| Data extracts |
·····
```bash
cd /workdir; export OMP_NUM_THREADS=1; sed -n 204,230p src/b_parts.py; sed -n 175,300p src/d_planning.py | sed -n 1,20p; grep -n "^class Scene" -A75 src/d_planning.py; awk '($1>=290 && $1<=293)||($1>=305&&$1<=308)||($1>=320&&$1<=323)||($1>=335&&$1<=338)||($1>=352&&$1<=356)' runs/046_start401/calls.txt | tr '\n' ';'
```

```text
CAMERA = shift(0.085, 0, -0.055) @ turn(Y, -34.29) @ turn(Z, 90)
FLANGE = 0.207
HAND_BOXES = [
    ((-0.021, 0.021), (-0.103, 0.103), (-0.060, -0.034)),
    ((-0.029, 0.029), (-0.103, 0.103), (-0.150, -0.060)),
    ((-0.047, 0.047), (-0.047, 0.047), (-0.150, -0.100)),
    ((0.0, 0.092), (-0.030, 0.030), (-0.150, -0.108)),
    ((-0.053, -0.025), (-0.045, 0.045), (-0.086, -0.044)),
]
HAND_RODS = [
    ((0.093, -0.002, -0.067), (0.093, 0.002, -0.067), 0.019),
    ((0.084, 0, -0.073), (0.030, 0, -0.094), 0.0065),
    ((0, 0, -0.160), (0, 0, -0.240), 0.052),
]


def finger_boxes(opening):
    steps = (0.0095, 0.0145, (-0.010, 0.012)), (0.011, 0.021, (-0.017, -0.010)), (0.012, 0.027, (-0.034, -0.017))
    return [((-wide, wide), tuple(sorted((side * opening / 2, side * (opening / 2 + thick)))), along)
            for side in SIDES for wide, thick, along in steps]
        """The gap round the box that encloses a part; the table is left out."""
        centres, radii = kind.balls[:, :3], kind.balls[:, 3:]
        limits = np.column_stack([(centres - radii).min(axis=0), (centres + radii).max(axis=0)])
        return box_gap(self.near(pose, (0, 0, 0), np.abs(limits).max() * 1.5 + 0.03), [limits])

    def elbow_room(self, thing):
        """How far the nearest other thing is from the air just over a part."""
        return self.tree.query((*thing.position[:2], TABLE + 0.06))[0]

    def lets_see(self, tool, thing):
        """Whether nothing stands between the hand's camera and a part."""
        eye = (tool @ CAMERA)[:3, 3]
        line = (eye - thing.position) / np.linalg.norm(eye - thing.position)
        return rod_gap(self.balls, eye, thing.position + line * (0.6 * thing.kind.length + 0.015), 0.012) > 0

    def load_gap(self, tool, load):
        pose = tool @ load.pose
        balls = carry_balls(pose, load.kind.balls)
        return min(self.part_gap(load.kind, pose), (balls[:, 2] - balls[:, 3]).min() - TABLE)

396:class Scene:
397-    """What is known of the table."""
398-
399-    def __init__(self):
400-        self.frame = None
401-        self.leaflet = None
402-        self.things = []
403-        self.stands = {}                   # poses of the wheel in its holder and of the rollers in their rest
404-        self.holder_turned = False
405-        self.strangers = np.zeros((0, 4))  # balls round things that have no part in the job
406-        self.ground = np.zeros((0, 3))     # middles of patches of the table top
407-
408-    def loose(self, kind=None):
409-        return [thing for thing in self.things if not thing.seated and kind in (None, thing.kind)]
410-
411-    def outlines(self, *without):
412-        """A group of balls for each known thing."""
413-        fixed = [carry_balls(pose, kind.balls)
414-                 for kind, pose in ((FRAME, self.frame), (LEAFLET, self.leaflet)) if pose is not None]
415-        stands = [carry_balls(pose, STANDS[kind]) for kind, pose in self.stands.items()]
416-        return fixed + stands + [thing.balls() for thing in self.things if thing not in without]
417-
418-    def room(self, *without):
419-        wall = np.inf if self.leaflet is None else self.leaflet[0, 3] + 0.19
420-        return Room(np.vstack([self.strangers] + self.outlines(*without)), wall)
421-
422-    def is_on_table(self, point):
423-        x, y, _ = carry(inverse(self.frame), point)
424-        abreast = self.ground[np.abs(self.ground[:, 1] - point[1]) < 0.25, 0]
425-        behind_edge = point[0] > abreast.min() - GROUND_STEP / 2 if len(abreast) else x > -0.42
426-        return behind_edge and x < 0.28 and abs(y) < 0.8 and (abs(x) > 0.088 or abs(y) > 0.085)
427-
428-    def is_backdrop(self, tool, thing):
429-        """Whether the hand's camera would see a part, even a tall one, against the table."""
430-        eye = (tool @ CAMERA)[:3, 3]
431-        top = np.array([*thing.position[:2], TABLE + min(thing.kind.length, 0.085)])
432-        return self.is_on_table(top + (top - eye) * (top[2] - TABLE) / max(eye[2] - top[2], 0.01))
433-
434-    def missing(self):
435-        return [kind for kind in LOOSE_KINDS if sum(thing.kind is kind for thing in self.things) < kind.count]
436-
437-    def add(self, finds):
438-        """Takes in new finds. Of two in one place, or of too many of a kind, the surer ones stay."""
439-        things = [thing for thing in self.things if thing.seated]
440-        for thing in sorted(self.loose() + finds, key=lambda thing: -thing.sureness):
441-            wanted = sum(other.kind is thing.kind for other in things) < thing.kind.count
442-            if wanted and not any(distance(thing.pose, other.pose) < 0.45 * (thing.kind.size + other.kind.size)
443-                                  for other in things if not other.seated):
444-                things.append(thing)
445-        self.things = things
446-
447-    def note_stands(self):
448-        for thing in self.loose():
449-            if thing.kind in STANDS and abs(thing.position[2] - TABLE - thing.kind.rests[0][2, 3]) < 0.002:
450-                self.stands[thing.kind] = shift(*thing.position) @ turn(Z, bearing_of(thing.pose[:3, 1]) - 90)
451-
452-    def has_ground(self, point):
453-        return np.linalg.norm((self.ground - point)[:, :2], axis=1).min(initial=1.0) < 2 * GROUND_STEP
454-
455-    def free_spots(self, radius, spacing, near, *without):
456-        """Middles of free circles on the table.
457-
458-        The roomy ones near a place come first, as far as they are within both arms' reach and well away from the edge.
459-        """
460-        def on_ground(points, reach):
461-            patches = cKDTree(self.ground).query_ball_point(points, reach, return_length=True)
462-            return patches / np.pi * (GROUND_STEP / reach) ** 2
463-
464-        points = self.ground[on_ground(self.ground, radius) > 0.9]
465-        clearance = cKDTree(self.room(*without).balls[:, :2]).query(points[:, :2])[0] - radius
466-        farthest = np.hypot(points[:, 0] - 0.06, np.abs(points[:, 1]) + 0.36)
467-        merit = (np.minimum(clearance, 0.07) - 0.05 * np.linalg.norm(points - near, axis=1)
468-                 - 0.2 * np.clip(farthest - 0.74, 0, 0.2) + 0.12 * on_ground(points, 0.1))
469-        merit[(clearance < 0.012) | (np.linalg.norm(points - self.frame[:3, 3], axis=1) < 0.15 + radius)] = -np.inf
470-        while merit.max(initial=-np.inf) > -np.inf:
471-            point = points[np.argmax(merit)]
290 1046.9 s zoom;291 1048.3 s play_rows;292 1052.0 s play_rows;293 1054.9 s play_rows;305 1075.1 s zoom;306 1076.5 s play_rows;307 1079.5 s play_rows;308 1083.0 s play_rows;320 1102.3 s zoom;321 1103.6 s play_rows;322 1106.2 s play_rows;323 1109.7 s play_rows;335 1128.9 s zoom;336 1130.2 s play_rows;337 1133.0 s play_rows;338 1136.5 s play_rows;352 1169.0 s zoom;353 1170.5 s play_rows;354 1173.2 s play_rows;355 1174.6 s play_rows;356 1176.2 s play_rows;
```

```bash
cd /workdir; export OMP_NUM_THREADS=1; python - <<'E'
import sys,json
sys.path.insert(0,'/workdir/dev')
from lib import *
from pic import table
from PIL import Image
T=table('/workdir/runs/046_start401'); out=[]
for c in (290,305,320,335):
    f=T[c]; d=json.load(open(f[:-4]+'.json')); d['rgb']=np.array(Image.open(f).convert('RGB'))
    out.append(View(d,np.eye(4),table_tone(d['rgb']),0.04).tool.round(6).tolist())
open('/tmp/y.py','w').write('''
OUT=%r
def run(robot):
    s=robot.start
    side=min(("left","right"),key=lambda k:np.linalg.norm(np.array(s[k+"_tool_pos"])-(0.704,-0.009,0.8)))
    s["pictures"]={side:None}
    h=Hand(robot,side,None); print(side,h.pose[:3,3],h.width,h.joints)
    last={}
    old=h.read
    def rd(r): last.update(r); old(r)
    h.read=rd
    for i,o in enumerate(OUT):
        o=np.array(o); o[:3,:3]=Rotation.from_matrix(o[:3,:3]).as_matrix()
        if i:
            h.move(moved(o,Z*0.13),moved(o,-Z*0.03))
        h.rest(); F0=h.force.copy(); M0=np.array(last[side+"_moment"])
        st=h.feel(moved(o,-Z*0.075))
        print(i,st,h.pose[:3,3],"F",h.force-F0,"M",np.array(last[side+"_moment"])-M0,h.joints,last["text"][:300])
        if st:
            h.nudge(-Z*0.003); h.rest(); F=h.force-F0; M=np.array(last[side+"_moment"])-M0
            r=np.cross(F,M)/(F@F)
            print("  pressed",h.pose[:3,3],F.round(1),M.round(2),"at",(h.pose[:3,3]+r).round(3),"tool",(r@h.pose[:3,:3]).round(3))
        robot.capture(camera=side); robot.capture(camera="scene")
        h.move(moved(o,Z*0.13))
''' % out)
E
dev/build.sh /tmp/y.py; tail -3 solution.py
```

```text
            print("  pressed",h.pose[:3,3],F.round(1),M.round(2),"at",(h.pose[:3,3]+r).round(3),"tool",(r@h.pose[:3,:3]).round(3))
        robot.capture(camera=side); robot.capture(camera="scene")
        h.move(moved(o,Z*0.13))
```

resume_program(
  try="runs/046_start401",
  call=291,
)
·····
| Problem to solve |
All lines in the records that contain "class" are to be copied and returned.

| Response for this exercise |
cd /workdir; export OMP_NUM_THREADS=1; sed -n 204,230p src/b_parts.py; sed -n 175,300p src/d_planning.py | sed -n 1,20p; grep -n "^class Scene" -A75 src/d_planning.py; awk '($1>=290 && $1<=293)||($1>=305&&$1<=308)||($1>=320&&$1<=323)||($1>=335&&$1<=338)||($1>=352&&$1<=356)' runs/046_start401/calls.txt | tr '\n' ';'
396:class Scene:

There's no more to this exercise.